This article aims to shed light to the highly discussed yet confounding topic in machine learning: hyperparameter tuning. Up to this point, hyperparameter tuning is mostly talked about as a means to get the “best” model, with little being discussed about the how, the what and the why. Building machine learning models like a black box, can either lead to unexplainable results, or inefficient algorithms with exorbitant cost. In order to have a better understanding, we need to talk about how hyperparameter tuning works, what are the available techniques and why we choose an approach over others in certain scenarios. At the end of the article, we present a demonstration using simulated data with 40,000 entries and 100 predictors, comparing performance and cost, between the two main techniques for hyperparameter tuning:
- Grid Search, and
- Randomized Search.
Grid Search requires the user to specify a grid of parameters and it exhaustively searches for all possible combinations within that grid. Say for example, the following grid is given to GridSearchCV for the machine learning model: support vector machine (SVM) classifier with stochastic gradient descent (SGD) training (SGDClassifier).
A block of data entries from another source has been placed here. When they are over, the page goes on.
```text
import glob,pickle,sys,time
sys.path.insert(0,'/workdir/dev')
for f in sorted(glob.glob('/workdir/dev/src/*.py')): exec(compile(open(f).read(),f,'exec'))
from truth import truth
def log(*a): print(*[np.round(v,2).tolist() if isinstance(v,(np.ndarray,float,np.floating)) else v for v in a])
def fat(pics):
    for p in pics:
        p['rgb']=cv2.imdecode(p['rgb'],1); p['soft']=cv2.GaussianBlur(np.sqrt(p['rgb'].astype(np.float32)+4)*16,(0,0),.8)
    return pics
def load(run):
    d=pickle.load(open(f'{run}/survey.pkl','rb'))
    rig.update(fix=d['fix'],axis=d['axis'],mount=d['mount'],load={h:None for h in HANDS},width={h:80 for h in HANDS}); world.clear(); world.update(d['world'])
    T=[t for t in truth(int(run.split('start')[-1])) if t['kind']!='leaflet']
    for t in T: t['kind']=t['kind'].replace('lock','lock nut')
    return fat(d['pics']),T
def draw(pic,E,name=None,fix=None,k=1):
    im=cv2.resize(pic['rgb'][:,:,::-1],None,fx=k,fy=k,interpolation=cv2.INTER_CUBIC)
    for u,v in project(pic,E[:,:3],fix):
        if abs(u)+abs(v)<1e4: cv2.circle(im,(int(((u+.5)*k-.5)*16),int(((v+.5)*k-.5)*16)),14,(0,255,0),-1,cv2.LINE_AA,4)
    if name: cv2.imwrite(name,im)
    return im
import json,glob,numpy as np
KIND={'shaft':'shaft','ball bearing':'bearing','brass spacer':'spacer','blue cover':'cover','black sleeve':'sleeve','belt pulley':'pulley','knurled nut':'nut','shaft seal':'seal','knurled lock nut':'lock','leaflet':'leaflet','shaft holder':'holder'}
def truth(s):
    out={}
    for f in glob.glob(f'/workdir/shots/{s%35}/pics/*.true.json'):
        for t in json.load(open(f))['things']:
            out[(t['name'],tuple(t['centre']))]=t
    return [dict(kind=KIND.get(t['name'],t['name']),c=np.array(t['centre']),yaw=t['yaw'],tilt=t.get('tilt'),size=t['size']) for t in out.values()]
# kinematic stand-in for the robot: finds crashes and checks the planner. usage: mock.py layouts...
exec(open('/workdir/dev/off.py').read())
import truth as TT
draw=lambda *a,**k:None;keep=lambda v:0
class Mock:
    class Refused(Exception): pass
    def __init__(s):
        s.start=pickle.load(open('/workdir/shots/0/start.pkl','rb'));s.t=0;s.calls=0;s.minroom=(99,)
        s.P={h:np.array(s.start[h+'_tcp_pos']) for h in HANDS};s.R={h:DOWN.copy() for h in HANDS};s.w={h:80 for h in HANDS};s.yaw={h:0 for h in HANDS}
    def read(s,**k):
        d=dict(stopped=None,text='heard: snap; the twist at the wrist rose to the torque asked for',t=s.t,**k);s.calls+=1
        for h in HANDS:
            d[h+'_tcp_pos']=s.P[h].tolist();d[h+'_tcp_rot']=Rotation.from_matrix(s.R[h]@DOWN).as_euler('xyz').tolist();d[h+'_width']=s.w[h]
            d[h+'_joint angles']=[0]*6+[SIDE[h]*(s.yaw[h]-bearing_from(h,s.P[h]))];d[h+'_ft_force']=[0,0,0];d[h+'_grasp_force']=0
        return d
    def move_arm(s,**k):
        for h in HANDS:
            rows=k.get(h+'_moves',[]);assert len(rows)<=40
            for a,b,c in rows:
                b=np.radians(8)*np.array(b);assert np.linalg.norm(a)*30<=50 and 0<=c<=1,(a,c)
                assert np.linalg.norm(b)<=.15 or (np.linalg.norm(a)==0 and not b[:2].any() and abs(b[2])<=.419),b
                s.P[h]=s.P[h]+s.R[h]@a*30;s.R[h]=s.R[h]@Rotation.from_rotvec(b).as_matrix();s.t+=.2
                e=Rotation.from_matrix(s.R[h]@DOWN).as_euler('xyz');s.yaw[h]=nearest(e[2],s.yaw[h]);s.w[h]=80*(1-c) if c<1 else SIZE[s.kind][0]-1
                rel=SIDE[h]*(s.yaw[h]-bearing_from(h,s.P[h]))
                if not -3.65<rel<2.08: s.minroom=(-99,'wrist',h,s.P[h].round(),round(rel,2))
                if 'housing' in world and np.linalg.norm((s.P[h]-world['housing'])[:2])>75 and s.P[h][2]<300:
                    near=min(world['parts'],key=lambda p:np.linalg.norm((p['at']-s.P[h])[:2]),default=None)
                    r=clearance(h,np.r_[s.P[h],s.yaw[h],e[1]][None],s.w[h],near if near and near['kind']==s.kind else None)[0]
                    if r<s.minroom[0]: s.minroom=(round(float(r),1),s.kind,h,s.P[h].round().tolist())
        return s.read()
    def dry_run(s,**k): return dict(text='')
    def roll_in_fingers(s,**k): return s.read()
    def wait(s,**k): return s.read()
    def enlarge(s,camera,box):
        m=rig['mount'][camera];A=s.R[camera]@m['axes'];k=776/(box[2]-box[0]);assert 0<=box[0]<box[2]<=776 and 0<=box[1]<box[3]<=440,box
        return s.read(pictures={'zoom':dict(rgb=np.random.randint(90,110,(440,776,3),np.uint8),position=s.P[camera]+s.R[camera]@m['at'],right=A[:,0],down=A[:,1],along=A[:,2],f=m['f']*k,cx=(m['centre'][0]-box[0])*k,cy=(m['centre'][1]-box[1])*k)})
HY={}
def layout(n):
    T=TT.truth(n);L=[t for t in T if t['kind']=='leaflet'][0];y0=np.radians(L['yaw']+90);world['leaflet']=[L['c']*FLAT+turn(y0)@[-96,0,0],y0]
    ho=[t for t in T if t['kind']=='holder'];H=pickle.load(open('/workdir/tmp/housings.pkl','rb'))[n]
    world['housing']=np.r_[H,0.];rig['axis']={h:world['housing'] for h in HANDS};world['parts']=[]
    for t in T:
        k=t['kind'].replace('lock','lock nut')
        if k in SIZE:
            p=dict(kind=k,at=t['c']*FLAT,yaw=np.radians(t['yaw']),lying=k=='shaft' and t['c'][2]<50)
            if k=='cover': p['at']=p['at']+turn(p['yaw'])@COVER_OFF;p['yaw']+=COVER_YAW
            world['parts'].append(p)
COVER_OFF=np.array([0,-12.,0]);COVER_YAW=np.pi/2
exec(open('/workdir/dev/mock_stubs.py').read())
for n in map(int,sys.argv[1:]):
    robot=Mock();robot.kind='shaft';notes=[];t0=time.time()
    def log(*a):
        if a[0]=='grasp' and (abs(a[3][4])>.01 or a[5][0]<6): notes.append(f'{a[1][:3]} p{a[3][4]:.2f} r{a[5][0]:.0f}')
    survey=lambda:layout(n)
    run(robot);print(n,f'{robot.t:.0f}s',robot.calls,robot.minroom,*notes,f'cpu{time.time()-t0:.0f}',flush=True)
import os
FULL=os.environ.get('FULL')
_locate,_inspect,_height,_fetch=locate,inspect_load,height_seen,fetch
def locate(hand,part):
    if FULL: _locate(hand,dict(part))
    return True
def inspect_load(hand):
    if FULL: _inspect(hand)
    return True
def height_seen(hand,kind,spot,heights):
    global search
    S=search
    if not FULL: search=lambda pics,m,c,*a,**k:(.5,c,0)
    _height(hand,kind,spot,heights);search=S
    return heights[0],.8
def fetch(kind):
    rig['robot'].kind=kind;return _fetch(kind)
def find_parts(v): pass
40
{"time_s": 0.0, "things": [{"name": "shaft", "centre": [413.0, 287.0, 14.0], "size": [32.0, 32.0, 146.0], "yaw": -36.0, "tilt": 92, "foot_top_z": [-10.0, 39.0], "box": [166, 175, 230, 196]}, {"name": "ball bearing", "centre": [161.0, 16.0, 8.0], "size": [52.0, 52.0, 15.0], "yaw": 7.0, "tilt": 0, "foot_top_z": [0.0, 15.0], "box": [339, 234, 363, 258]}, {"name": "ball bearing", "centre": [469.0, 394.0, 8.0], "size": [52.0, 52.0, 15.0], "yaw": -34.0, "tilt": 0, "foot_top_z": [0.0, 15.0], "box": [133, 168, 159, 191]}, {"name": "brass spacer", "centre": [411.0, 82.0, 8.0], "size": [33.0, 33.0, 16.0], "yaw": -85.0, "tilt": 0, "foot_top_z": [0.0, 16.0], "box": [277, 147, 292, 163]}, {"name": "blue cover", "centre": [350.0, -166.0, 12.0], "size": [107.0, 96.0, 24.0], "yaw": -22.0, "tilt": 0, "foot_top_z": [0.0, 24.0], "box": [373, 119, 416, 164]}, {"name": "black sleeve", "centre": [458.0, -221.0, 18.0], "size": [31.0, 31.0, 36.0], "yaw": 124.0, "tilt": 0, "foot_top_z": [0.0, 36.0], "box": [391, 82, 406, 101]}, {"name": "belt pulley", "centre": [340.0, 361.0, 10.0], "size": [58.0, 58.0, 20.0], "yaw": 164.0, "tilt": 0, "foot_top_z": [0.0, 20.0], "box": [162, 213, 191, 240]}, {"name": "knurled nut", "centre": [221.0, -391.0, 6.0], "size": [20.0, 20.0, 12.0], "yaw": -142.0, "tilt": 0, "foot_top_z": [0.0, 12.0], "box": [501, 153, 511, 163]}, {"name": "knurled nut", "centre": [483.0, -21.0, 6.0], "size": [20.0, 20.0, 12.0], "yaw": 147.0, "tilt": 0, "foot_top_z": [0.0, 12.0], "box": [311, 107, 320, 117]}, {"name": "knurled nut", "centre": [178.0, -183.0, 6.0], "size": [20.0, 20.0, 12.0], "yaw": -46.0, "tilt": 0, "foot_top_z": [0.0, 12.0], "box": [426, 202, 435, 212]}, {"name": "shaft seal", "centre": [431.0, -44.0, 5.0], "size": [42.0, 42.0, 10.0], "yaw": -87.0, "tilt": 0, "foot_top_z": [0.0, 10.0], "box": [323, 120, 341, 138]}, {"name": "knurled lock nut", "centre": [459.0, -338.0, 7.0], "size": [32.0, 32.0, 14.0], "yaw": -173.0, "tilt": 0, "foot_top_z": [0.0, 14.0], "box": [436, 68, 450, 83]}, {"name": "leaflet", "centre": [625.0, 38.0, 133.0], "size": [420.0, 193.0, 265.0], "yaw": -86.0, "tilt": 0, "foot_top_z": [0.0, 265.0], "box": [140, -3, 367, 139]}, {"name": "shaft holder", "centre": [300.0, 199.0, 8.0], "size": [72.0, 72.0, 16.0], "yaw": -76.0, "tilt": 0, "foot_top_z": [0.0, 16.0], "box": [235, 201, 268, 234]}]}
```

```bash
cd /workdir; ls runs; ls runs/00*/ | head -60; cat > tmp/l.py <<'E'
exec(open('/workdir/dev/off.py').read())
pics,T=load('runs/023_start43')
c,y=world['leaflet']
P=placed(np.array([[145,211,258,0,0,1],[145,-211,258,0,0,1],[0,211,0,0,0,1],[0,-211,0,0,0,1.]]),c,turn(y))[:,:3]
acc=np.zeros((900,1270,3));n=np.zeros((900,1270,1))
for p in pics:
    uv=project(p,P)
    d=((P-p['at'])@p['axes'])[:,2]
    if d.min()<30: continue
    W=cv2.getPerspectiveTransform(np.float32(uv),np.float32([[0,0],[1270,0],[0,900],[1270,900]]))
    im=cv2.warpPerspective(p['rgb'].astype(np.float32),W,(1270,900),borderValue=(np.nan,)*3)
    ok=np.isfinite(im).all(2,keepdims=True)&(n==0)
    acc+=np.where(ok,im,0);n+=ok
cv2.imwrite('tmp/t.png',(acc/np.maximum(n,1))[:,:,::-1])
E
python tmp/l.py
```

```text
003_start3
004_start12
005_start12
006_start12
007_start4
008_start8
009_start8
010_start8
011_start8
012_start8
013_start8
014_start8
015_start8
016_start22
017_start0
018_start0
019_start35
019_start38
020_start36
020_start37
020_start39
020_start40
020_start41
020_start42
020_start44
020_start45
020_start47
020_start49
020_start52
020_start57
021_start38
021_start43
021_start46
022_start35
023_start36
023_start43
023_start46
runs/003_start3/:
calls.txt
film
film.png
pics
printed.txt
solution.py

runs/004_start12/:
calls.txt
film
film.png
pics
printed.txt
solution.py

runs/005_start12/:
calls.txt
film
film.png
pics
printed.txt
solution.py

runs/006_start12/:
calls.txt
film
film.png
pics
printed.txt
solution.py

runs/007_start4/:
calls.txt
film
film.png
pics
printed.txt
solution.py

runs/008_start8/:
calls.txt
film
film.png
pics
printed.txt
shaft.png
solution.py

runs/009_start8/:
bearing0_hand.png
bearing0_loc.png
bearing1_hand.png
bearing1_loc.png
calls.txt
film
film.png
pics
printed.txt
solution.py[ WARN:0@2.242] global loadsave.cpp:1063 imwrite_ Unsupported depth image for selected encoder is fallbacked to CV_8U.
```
l1_ratio | 0.2 | 0.5 | 1.0 |
alpha | 0.1 | 0.2 | 0.3 |
The machine learning model will have to fit 9 possible models, with different parameters, to find the one which results in the best scoring metric. The cost of doing a Grid Search increases exponentially with every addition of a new parameter as the Grid Search conducts an exhaustive testing of all possible combinations of parameters. This means that if the search space is huge, doing a Grid Search can get so exorbitantly expensive that the method becomes infeasible.
In this case, a Randomized Search would do the trick. The Randomized Search calls for the user to provide a continuous distribution of numbers for each parameter that needs to be optimized, and a budget of how many parameter settings to test the model with, is provided by the user as well. This means that two things are different between Grid Search and Randomized Search.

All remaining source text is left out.